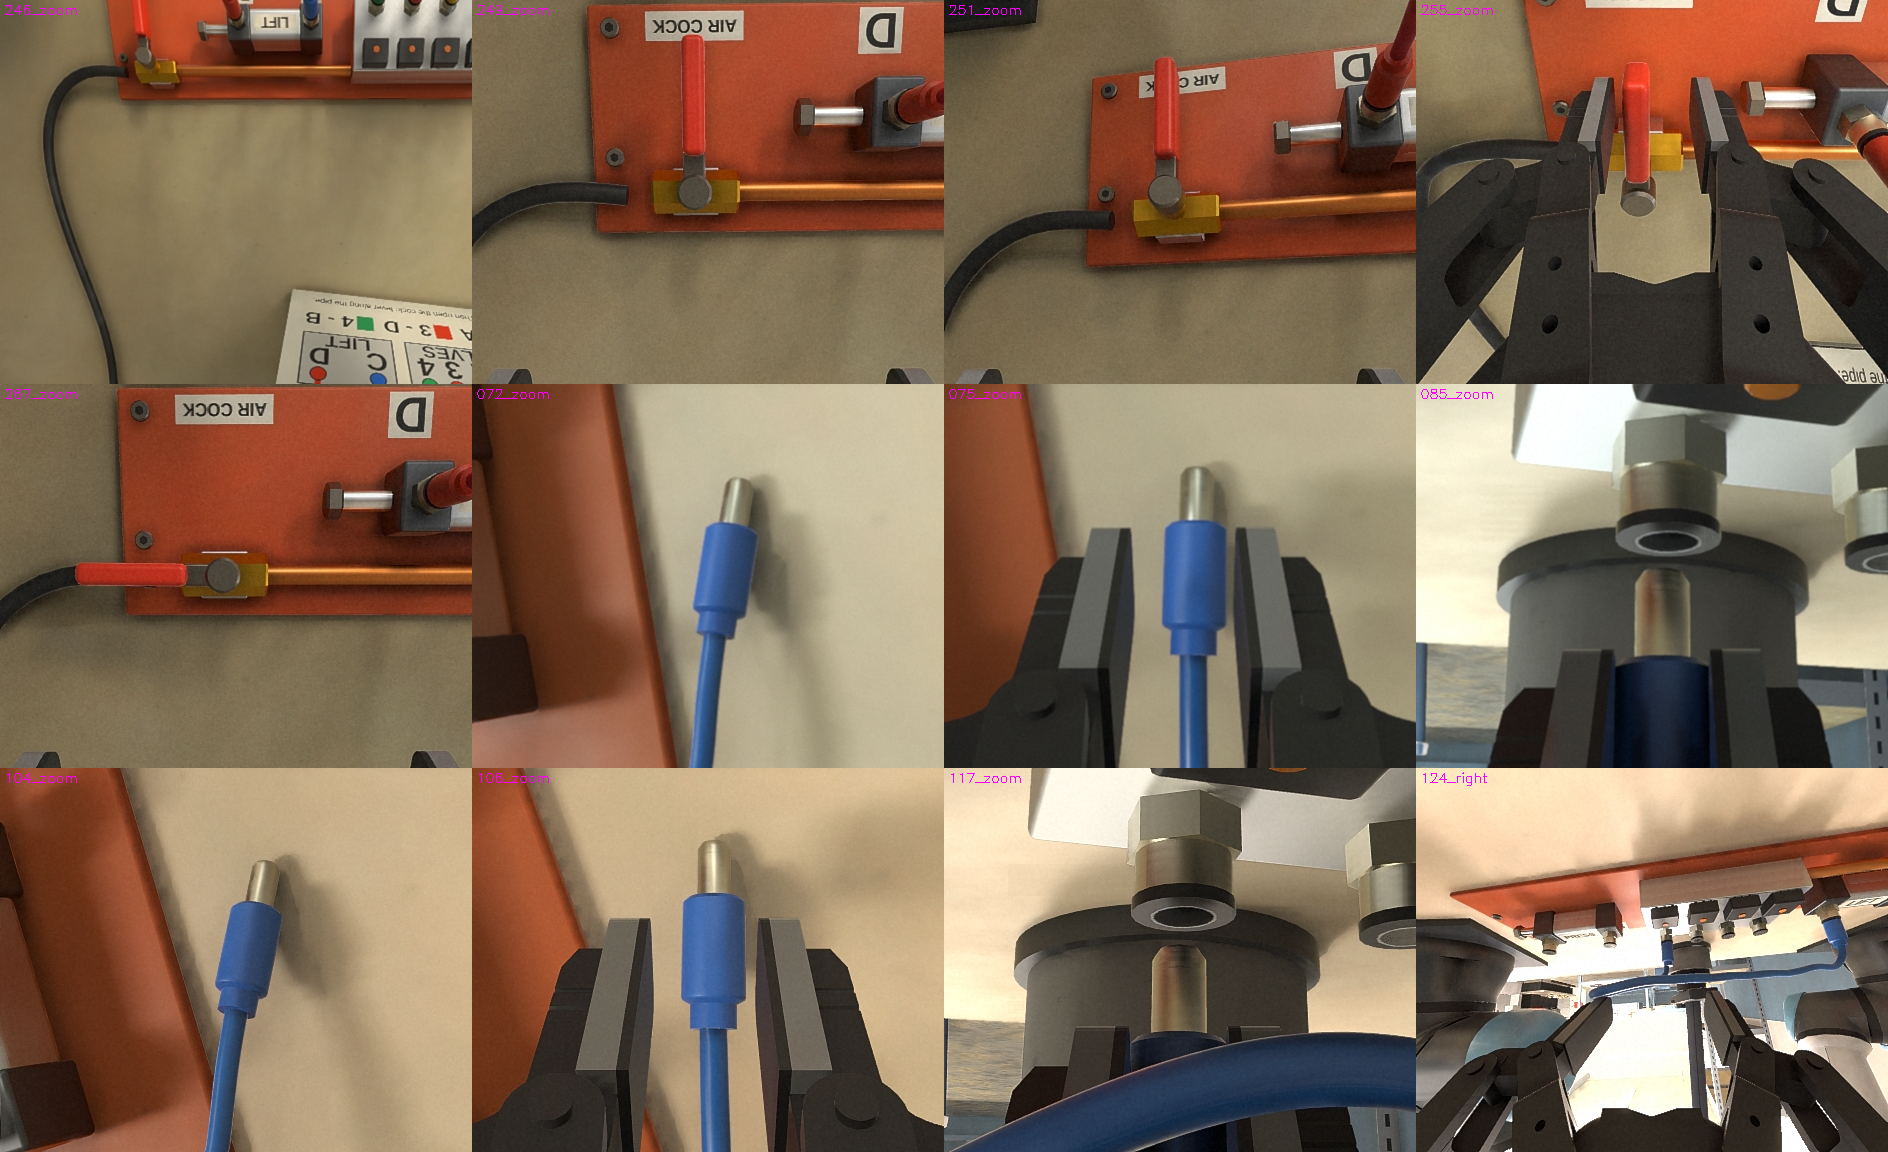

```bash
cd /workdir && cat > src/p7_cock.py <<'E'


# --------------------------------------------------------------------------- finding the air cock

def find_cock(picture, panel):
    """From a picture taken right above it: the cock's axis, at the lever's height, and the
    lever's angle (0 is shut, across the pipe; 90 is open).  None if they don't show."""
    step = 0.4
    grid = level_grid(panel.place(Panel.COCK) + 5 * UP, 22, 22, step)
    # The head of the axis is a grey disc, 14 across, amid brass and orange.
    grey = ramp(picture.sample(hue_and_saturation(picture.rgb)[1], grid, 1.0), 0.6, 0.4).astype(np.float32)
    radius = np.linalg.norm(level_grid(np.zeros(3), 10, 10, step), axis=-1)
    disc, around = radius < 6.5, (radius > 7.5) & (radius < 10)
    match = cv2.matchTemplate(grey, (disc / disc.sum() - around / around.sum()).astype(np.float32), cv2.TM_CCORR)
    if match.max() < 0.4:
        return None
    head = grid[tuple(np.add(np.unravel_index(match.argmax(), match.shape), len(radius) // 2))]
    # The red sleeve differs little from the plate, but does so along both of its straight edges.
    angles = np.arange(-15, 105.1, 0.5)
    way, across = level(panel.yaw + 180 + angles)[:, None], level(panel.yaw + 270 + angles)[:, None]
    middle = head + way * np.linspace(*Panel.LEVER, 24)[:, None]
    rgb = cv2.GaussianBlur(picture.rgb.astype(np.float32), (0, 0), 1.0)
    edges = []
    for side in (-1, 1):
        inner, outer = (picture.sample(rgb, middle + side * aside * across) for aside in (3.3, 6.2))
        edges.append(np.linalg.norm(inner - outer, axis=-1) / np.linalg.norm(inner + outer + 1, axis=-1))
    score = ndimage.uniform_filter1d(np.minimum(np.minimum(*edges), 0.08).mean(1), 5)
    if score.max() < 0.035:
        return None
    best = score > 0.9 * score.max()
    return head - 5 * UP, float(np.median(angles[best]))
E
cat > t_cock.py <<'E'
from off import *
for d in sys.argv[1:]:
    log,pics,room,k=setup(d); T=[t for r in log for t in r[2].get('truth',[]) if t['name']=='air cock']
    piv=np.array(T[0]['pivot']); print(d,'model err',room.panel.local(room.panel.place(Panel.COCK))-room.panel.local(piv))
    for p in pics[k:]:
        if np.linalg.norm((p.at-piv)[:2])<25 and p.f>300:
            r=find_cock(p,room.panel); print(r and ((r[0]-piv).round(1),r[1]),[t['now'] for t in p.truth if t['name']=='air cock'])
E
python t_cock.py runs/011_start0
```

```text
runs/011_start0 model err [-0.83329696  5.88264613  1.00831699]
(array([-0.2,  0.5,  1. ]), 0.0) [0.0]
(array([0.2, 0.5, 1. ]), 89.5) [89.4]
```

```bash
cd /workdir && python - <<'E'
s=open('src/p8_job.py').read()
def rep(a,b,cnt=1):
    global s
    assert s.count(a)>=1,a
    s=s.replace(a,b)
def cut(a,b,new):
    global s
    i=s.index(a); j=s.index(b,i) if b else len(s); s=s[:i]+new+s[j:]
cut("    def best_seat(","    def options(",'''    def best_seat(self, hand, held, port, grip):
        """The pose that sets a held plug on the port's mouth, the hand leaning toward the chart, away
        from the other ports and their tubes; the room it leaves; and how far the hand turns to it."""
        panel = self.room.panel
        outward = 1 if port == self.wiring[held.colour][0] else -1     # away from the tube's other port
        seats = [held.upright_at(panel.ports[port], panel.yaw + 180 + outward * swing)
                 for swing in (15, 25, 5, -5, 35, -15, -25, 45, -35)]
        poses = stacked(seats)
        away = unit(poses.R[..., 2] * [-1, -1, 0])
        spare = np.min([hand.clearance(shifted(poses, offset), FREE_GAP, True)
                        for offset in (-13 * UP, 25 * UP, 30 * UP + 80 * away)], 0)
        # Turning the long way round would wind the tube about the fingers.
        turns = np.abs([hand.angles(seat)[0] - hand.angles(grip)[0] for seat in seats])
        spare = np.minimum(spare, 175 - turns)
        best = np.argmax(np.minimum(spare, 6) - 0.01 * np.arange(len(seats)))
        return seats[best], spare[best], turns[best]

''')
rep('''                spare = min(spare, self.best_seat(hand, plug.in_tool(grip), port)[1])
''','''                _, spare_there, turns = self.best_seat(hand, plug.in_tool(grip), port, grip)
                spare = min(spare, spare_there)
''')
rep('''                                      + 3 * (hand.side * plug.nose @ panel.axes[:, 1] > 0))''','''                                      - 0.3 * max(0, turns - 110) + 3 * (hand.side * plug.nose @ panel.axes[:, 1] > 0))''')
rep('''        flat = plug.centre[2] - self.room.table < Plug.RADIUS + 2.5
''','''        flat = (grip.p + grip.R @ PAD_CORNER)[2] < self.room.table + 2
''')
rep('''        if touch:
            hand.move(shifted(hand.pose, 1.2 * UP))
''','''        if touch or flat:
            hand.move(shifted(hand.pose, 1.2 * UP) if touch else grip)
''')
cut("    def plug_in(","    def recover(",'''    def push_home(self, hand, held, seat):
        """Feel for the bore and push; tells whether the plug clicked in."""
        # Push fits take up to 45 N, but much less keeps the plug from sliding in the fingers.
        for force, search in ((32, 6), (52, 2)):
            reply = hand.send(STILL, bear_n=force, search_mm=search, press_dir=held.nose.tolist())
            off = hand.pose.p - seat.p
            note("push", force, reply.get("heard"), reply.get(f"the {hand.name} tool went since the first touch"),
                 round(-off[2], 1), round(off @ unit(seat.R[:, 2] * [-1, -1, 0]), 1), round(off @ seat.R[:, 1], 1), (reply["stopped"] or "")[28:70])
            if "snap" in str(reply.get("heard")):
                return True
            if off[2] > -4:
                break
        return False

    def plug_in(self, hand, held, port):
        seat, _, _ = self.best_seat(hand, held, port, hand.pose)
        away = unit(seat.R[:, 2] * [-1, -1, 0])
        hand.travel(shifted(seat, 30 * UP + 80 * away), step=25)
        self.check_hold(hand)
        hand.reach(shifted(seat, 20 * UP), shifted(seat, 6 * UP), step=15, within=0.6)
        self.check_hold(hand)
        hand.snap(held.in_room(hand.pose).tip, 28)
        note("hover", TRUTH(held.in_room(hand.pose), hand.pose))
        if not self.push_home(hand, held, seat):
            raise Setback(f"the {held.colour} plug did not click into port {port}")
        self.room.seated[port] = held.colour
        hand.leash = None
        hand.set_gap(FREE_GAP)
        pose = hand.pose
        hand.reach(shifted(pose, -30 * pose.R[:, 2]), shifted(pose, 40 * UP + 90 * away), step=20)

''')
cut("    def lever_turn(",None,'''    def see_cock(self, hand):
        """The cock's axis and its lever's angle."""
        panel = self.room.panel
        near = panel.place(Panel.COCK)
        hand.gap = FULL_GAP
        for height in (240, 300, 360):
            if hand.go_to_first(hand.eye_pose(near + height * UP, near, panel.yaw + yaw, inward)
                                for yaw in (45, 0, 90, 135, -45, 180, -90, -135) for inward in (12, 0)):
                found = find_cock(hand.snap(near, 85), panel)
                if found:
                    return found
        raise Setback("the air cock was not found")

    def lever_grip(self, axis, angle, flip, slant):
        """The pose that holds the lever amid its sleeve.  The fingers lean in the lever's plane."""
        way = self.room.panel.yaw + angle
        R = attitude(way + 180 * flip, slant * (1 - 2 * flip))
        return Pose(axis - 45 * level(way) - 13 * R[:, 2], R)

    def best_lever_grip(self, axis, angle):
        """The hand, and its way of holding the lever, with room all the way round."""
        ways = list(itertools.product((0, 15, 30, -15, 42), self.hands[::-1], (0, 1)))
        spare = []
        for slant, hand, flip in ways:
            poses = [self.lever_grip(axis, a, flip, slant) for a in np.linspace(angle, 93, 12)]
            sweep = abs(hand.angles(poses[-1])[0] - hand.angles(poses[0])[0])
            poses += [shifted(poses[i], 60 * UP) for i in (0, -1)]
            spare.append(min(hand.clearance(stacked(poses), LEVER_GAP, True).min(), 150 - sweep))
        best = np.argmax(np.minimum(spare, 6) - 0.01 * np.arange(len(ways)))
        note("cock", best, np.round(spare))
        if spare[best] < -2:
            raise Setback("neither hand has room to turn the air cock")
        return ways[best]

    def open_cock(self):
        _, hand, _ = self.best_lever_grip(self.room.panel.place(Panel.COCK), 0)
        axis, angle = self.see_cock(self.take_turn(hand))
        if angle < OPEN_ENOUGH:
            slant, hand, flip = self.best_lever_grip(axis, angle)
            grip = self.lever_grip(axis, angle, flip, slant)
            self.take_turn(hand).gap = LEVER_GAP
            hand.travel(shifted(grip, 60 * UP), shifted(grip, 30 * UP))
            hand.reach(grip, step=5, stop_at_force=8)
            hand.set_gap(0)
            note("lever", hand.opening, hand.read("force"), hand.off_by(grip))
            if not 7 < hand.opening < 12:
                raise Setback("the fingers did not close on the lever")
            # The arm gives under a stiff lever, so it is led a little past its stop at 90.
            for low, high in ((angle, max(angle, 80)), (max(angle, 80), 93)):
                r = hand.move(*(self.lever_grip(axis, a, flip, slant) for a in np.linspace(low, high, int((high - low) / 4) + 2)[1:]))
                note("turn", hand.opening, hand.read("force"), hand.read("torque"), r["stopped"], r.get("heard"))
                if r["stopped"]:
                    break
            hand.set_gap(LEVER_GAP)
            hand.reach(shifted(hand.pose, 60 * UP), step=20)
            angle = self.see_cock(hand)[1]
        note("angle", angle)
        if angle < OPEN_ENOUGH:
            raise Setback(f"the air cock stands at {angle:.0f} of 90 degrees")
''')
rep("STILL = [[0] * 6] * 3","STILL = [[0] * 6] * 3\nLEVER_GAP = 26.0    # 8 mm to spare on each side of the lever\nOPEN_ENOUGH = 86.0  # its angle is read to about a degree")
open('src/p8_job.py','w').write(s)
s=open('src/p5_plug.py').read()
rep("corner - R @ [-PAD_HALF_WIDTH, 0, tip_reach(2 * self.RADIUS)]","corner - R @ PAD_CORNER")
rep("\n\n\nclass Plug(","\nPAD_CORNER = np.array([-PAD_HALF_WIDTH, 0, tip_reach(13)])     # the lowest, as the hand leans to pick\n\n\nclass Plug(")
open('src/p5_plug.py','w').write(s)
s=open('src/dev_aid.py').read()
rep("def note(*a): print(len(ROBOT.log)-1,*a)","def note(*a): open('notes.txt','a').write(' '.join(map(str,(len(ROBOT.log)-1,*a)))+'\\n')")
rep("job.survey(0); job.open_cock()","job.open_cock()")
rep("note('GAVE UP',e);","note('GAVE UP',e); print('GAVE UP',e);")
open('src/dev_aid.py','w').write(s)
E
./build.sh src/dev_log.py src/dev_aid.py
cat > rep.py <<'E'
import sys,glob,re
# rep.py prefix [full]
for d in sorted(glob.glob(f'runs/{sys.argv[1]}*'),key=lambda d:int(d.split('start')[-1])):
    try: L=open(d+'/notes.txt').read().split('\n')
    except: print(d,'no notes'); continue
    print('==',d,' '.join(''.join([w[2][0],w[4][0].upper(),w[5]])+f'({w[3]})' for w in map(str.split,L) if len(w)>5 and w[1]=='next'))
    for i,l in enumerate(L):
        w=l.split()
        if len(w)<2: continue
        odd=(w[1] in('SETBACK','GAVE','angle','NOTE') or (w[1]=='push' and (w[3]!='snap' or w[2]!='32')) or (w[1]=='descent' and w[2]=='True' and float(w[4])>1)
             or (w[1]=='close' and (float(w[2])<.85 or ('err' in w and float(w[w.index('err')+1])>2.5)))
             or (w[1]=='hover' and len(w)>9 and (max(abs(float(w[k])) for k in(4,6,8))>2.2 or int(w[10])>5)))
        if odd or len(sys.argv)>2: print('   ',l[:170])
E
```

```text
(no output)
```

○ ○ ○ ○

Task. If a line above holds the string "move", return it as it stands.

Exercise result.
            hand.move(shifted(hand.pose, 1.2 * UP))
            hand.move(shifted(hand.pose, 1.2 * UP) if touch else grip)
                r = hand.move(*(self.lever_grip(axis, a, flip, slant) for a in np.linspace(low, high, int((high - low) / 4) + 2)[1:]))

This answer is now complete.